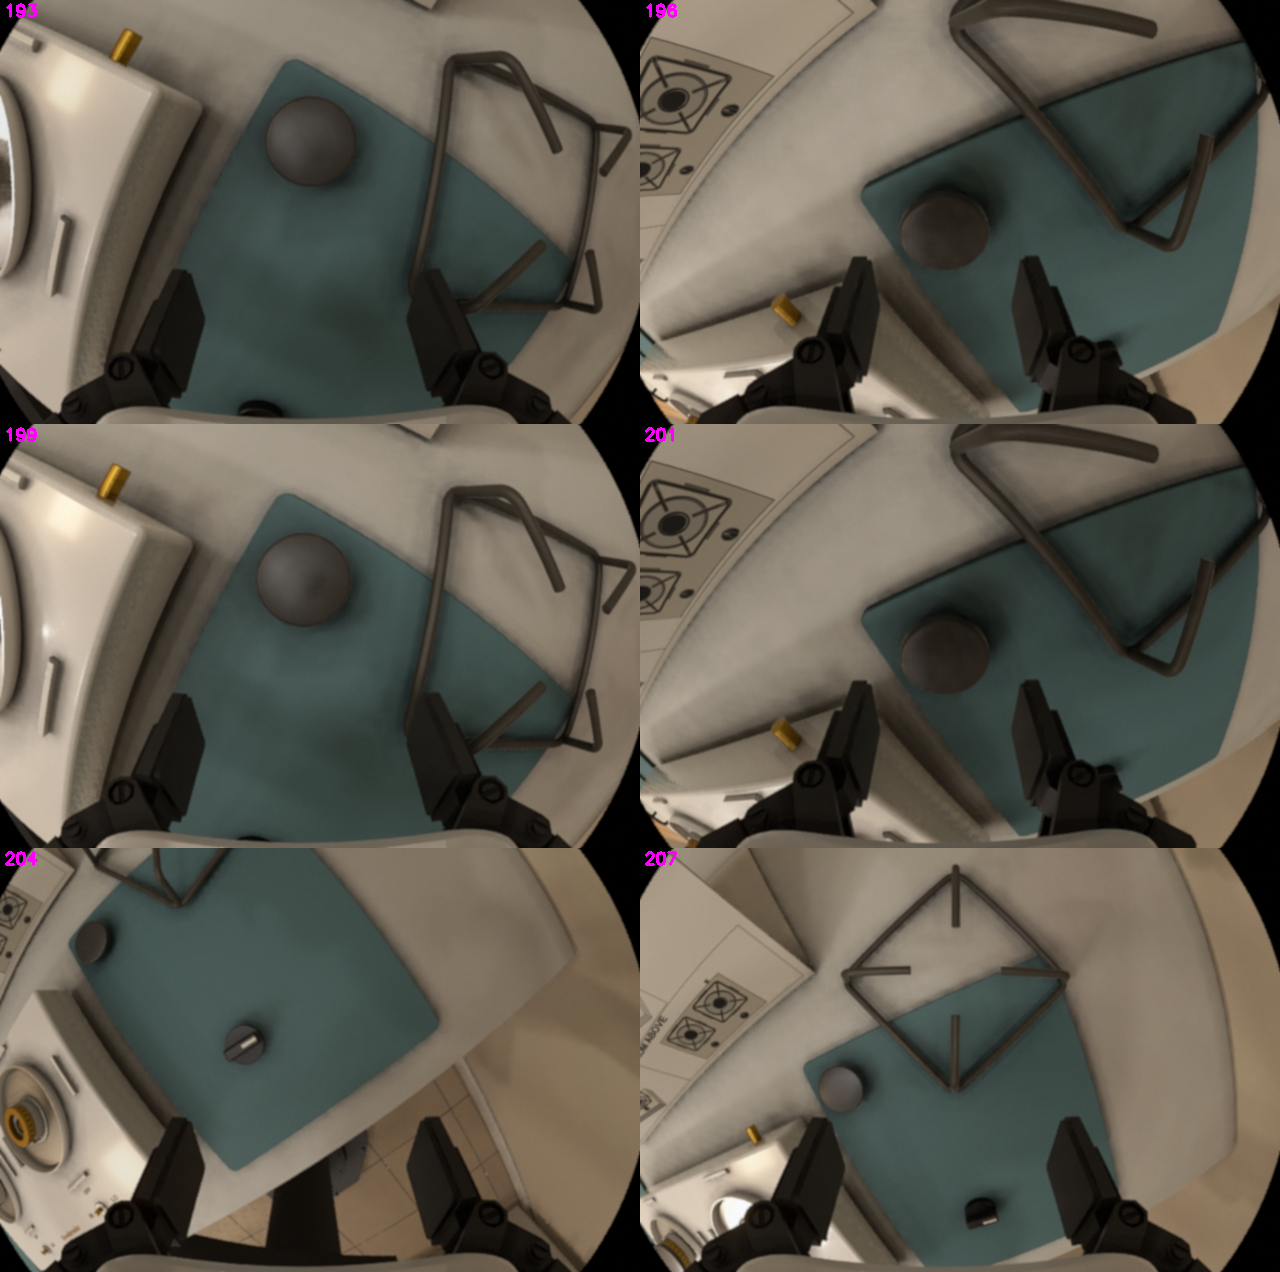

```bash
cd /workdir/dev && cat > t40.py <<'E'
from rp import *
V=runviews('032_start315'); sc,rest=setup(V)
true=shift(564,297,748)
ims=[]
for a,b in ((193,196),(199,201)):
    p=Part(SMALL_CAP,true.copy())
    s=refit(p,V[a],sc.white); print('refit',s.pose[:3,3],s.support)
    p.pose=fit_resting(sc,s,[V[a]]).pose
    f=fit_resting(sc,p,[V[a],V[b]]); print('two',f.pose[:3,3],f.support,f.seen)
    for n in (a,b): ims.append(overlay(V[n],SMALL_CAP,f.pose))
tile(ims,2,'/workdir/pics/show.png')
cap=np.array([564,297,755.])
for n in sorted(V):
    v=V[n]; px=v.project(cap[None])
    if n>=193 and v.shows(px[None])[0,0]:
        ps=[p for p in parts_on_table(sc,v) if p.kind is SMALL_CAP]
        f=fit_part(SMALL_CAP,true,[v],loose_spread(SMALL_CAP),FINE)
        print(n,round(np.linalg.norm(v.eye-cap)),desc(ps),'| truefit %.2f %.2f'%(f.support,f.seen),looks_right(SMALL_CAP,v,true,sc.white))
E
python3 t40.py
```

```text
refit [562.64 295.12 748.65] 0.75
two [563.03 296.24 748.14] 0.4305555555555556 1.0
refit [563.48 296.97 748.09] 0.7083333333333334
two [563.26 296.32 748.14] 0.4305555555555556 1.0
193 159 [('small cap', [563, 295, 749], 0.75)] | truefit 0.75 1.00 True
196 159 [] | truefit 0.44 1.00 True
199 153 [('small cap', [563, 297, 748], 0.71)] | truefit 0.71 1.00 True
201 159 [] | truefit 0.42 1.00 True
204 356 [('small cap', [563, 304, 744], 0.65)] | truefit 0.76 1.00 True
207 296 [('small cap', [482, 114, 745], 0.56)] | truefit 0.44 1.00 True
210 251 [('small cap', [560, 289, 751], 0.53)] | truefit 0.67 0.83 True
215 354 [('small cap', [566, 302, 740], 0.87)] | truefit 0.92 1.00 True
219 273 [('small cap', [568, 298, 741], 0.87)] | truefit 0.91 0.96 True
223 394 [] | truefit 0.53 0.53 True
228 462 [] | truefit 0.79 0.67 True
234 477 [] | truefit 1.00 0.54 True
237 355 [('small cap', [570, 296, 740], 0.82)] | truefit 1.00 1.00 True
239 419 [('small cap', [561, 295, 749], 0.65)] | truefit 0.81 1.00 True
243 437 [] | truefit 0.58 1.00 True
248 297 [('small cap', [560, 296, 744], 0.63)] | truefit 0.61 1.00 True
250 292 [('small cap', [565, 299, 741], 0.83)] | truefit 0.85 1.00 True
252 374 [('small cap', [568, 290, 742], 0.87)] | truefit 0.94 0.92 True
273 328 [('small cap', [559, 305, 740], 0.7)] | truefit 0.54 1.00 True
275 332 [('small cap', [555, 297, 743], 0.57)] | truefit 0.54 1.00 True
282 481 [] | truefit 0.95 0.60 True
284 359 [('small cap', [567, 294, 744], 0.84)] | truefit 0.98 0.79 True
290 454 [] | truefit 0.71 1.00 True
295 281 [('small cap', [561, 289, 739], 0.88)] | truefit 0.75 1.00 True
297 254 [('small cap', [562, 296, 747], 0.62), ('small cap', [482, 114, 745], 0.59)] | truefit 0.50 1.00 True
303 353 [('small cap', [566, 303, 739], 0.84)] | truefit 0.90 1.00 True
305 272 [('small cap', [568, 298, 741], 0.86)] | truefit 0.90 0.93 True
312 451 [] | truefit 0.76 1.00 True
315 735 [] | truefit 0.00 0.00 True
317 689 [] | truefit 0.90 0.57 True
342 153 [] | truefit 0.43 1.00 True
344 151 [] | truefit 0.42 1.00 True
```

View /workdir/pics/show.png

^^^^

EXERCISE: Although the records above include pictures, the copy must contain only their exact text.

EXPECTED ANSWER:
```bash
cd /workdir/dev && cat > t40.py <<'E'
from rp import *
V=runviews('032_start315'); sc,rest=setup(V)
true=shift(564,297,748)
ims=[]
for a,b in ((193,196),(199,201)):
    p=Part(SMALL_CAP,true.copy())
    s=refit(p,V[a],sc.white); print('refit',s.pose[:3,3],s.support)
    p.pose=fit_resting(sc,s,[V[a]]).pose
    f=fit_resting(sc,p,[V[a],V[b]]); print('two',f.pose[:3,3],f.support,f.seen)
    for n in (a,b): ims.append(overlay(V[n],SMALL_CAP,f.pose))
tile(ims,2,'/workdir/pics/show.png')
cap=np.array([564,297,755.])
for n in sorted(V):
    v=V[n]; px=v.project(cap[None])
    if n>=193 and v.shows(px[None])[0,0]:
        ps=[p for p in parts_on_table(sc,v) if p.kind is SMALL_CAP]
        f=fit_part(SMALL_CAP,true,[v],loose_spread(SMALL_CAP),FINE)
        print(n,round(np.linalg.norm(v.eye-cap)),desc(ps),'| truefit %.2f %.2f'%(f.support,f.seen),looks_right(SMALL_CAP,v,true,sc.white))
E
python3 t40.py
```

```text
refit [562.64 295.12 748.65] 0.75
two [563.03 296.24 748.14] 0.4305555555555556 1.0
refit [563.48 296.97 748.09] 0.7083333333333334
two [563.26 296.32 748.14] 0.4305555555555556 1.0
193 159 [('small cap', [563, 295, 749], 0.75)] | truefit 0.75 1.00 True
196 159 [] | truefit 0.44 1.00 True
199 153 [('small cap', [563, 297, 748], 0.71)] | truefit 0.71 1.00 True
201 159 [] | truefit 0.42 1.00 True
204 356 [('small cap', [563, 304, 744], 0.65)] | truefit 0.76 1.00 True
207 296 [('small cap', [482, 114, 745], 0.56)] | truefit 0.44 1.00 True
210 251 [('small cap', [560, 289, 751], 0.53)] | truefit 0.67 0.83 True
215 354 [('small cap', [566, 302, 740], 0.87)] | truefit 0.92 1.00 True
219 273 [('small cap', [568, 298, 741], 0.87)] | truefit 0.91 0.96 True
223 394 [] | truefit 0.53 0.53 True
228 462 [] | truefit 0.79 0.67 True
234 477 [] | truefit 1.00 0.54 True
237 355 [('small cap', [570, 296, 740], 0.82)] | truefit 1.00 1.00 True
239 419 [('small cap', [561, 295, 749], 0.65)] | truefit 0.81 1.00 True
243 437 [] | truefit 0.58 1.00 True
248 297 [('small cap', [560, 296, 744], 0.63)] | truefit 0.61 1.00 True
250 292 [('small cap', [565, 299, 741], 0.83)] | truefit 0.85 1.00 True
252 374 [('small cap', [568, 290, 742], 0.87)] | truefit 0.94 0.92 True
273 328 [('small cap', [559, 305, 740], 0.7)] | truefit 0.54 1.00 True
275 332 [('small cap', [555, 297, 743], 0.57)] | truefit 0.54 1.00 True
282 481 [] | truefit 0.95 0.60 True
284 359 [('small cap', [567, 294, 744], 0.84)] | truefit 0.98 0.79 True
290 454 [] | truefit 0.71 1.00 True
295 281 [('small cap', [561, 289, 739], 0.88)] | truefit 0.75 1.00 True
297 254 [('small cap', [562, 296, 747], 0.62), ('small cap', [482, 114, 745], 0.59)] | truefit 0.50 1.00 True
303 353 [('small cap', [566, 303, 739], 0.84)] | truefit 0.90 1.00 True
305 272 [('small cap', [568, 298, 741], 0.86)] | truefit 0.90 0.93 True
312 451 [] | truefit 0.76 1.00 True
315 735 [] | truefit 0.00 0.00 True
317 689 [] | truefit 0.90 0.57 True
342 153 [] | truefit 0.43 1.00 True
344 151 [] | truefit 0.42 1.00 True
```

View /workdir/pics/show.png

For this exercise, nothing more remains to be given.